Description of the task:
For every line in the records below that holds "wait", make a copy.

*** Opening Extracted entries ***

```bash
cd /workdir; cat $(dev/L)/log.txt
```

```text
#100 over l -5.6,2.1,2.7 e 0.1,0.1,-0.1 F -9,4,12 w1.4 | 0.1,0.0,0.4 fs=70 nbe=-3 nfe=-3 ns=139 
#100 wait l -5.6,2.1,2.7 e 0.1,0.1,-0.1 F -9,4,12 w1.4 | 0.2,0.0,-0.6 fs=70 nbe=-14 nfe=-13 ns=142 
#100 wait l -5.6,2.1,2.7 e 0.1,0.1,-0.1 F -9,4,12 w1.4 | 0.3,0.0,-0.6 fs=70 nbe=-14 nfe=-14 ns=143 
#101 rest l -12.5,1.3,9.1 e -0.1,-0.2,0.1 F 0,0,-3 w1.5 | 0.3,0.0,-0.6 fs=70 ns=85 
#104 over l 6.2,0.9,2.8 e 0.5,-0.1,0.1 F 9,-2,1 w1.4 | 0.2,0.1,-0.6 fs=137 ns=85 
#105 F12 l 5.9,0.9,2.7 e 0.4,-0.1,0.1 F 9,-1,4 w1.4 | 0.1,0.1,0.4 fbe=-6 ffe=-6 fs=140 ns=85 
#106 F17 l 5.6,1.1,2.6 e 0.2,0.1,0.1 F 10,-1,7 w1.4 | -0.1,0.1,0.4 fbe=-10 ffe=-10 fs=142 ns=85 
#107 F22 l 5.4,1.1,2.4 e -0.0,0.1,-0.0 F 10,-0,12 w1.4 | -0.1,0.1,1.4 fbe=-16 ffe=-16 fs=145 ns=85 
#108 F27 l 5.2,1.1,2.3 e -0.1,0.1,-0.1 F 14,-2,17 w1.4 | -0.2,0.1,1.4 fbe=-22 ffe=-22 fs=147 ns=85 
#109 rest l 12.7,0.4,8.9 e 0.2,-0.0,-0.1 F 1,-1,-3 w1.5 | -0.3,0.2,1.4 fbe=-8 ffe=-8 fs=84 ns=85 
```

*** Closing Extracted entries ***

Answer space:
#100 wait l -5.6,2.1,2.7 e 0.1,0.1,-0.1 F -9,4,12 w1.4 | 0.2,0.0,-0.6 fs=70 nbe=-14 nfe=-13 ns=142 
#100 wait l -5.6,2.1,2.7 e 0.1,0.1,-0.1 F -9,4,12 w1.4 | 0.3,0.0,-0.6 fs=70 nbe=-14 nfe=-14 ns=143 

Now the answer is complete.